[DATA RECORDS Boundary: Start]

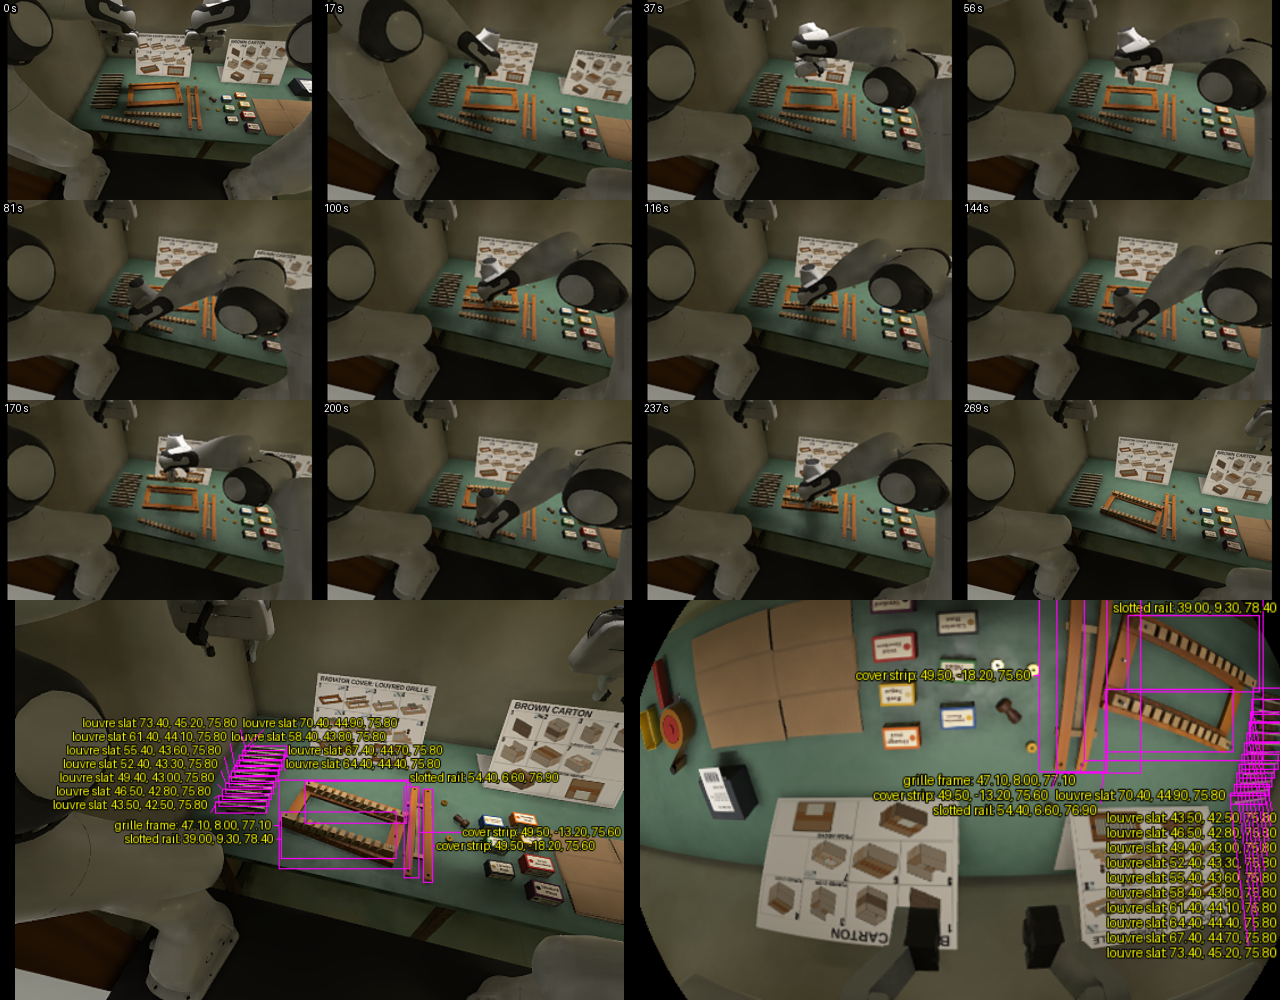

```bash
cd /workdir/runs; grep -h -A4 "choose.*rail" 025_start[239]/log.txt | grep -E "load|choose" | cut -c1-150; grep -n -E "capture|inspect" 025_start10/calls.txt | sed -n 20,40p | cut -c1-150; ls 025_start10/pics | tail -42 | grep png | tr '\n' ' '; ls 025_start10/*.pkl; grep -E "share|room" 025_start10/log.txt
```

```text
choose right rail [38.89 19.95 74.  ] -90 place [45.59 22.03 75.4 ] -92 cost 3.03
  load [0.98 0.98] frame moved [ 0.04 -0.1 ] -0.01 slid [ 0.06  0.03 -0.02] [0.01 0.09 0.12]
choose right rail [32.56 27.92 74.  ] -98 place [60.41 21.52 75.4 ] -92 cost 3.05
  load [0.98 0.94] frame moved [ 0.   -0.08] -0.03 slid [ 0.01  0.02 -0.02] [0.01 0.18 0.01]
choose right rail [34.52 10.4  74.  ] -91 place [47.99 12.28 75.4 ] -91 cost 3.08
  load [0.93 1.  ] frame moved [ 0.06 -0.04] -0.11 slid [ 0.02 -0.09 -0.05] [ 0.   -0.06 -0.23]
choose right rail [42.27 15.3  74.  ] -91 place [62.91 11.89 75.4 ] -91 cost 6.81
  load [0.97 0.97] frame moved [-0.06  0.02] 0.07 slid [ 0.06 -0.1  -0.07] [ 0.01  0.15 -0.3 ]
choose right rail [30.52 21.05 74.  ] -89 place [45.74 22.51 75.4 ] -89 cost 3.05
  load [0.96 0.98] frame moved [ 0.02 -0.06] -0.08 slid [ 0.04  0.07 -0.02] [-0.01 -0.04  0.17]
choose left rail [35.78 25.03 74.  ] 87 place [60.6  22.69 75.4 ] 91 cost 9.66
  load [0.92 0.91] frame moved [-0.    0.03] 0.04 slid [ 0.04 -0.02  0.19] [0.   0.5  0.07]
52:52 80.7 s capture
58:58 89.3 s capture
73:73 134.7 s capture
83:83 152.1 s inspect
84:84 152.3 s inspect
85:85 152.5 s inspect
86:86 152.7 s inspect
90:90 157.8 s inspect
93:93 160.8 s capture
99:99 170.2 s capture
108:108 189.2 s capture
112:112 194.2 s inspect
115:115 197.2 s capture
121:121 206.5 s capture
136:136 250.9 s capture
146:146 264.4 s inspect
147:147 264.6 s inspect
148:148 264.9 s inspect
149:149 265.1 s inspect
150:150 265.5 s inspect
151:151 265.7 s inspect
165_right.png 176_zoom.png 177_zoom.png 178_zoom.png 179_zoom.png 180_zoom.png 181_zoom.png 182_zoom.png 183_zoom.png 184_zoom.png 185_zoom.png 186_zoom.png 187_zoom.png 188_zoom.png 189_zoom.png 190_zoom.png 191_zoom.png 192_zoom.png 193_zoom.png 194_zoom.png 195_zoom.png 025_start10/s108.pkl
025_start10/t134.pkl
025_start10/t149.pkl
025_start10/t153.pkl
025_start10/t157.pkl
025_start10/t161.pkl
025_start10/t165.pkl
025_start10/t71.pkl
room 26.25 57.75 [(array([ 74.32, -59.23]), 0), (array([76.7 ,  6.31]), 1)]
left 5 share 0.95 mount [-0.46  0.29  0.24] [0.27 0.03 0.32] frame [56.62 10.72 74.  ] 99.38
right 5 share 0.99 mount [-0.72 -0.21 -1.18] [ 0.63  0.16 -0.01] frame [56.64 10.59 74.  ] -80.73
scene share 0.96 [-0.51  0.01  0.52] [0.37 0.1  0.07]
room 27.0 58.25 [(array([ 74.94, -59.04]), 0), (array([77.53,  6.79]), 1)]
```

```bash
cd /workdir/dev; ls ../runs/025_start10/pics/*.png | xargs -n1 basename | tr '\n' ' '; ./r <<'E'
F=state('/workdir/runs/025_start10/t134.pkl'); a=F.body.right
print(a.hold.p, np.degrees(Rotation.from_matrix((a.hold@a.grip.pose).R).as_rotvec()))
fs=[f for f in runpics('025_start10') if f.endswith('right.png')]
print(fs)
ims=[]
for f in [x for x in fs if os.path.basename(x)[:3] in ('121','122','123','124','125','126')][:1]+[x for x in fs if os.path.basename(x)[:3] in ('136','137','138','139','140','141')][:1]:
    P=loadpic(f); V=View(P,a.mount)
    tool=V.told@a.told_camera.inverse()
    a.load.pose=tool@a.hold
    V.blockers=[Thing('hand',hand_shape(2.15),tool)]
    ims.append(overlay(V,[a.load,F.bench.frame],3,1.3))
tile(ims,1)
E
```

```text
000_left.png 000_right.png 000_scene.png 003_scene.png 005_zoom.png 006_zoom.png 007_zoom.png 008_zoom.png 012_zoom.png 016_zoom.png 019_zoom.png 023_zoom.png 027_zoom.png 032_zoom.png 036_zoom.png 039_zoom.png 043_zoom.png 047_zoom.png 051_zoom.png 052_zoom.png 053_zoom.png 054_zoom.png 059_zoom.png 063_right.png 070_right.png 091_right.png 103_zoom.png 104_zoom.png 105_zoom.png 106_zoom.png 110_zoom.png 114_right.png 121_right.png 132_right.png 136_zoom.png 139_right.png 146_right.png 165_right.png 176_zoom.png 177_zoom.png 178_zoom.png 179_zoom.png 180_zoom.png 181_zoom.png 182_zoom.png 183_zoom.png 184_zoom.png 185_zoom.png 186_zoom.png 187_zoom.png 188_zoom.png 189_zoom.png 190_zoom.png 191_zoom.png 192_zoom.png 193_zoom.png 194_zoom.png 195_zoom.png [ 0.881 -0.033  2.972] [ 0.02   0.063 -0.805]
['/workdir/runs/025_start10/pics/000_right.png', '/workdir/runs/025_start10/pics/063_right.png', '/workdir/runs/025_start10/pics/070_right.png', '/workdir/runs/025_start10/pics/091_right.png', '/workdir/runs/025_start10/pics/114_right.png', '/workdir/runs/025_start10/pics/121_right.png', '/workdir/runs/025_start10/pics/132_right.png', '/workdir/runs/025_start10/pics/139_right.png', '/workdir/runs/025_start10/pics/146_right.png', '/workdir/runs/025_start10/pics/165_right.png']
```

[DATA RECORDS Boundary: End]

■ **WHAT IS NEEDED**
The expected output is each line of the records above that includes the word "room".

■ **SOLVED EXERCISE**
cd /workdir/runs; grep -h -A4 "choose.*rail" 025_start[239]/log.txt | grep -E "load|choose" | cut -c1-150; grep -n -E "capture|inspect" 025_start10/calls.txt | sed -n 20,40p | cut -c1-150; ls 025_start10/pics | tail -42 | grep png | tr '\n' ' '; ls 025_start10/*.pkl; grep -E "share|room" 025_start10/log.txt
room 26.25 57.75 [(array([ 74.32, -59.23]), 0), (array([76.7 ,  6.31]), 1)]
room 27.0 58.25 [(array([ 74.94, -59.04]), 0), (array([77.53,  6.79]), 1)]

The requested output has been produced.